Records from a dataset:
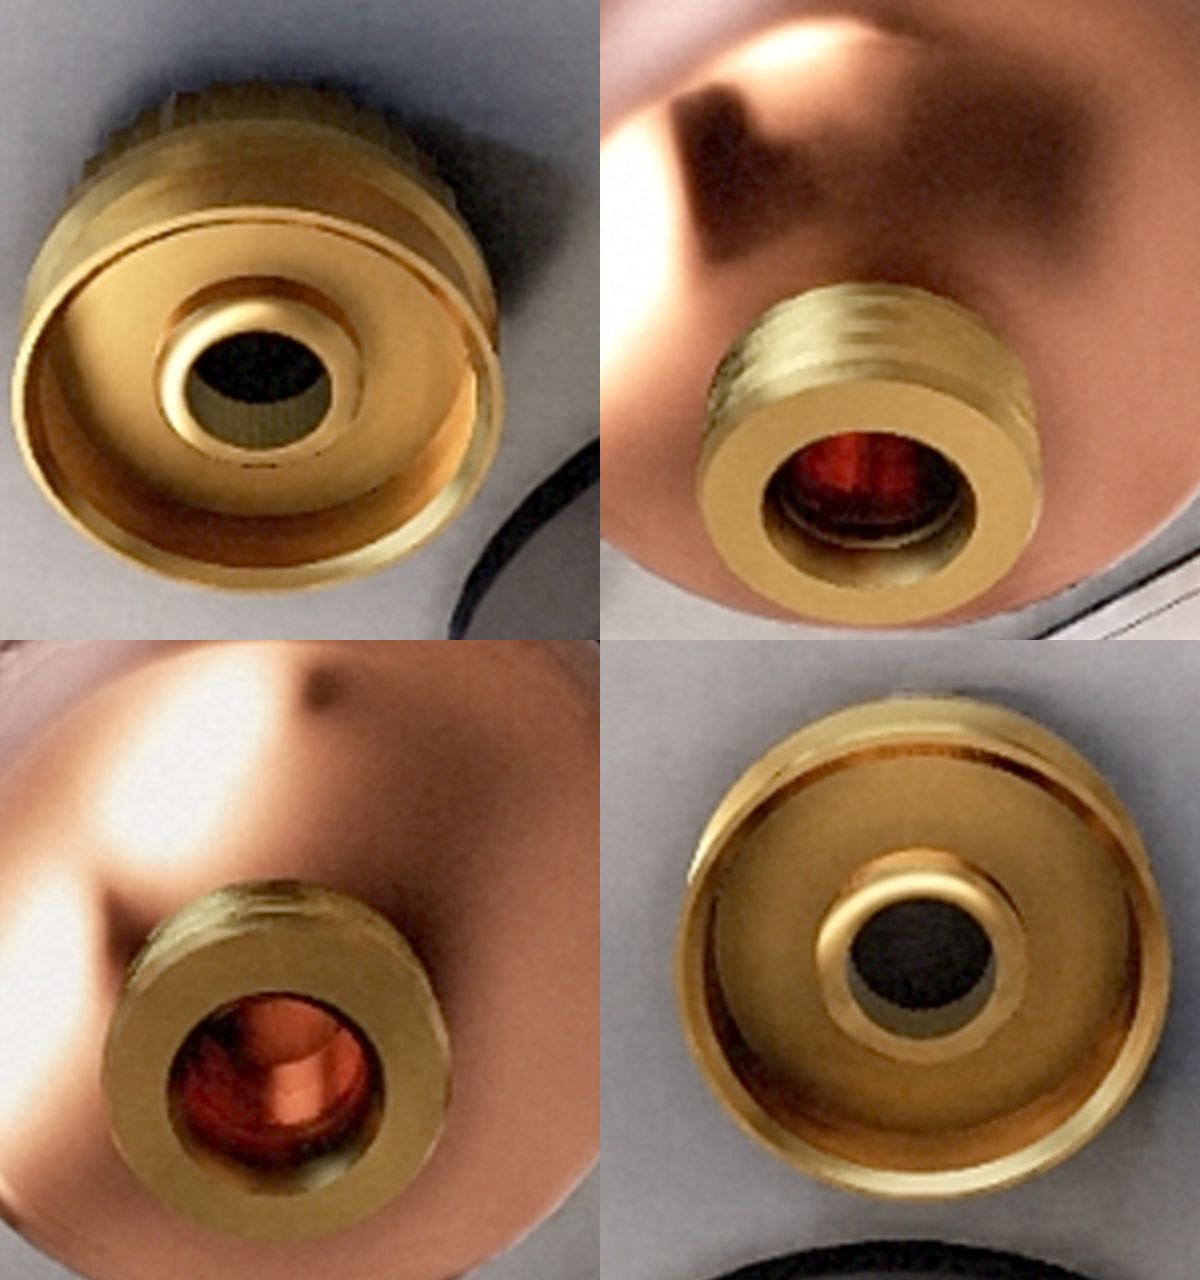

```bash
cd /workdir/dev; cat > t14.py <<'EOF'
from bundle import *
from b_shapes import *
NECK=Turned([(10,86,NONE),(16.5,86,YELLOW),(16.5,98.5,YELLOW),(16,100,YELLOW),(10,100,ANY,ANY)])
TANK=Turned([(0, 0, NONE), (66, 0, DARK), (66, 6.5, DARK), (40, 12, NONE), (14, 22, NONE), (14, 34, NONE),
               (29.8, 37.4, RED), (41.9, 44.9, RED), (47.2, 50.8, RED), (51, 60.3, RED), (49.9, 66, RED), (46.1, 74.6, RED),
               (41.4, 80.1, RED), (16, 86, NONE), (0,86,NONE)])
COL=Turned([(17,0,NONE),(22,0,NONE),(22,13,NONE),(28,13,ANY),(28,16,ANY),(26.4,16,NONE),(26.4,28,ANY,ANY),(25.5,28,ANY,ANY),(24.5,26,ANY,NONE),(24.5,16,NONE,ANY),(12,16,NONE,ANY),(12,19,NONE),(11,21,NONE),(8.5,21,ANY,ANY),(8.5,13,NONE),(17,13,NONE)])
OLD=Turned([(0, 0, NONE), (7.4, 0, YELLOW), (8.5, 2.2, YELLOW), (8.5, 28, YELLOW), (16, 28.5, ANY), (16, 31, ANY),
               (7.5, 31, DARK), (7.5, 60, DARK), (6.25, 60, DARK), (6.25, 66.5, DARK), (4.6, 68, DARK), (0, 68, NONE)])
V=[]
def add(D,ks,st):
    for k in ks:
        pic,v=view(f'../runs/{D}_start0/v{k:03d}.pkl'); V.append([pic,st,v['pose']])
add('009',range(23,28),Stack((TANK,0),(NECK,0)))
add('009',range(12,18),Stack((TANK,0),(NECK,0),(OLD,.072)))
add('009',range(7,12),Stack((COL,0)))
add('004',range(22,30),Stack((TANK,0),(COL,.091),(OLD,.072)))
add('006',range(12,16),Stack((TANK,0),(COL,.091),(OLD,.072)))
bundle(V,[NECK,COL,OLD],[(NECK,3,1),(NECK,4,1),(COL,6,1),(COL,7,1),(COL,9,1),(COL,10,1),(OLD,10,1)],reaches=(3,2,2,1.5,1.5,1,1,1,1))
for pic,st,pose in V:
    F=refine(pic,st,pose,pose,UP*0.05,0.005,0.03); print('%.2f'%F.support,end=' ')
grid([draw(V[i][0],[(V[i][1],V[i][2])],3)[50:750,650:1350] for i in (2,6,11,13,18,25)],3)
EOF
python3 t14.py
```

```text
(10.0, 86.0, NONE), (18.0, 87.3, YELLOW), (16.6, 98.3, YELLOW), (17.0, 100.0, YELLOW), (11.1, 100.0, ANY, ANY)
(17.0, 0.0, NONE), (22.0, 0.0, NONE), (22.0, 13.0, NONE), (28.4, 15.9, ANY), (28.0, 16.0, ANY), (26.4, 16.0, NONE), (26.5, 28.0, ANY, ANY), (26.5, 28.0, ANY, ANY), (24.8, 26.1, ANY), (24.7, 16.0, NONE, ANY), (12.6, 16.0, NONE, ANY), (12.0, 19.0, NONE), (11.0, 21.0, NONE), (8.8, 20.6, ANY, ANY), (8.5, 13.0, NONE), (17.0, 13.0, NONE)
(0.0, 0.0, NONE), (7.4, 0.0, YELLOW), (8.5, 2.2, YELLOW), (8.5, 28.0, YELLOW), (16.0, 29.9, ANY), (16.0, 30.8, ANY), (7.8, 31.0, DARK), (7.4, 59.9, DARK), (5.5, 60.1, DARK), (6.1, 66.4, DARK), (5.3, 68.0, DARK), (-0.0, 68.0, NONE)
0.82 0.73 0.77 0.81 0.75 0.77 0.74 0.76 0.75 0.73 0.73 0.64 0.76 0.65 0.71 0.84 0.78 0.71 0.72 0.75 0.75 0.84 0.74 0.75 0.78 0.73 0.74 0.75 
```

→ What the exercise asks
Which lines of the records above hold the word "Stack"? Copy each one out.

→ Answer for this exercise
add('009',range(23,28),Stack((TANK,0),(NECK,0)))
add('009',range(12,18),Stack((TANK,0),(NECK,0),(OLD,.072)))
add('009',range(7,12),Stack((COL,0)))
add('004',range(22,30),Stack((TANK,0),(COL,.091),(OLD,.072)))
add('006',range(12,16),Stack((TANK,0),(COL,.091),(OLD,.072)))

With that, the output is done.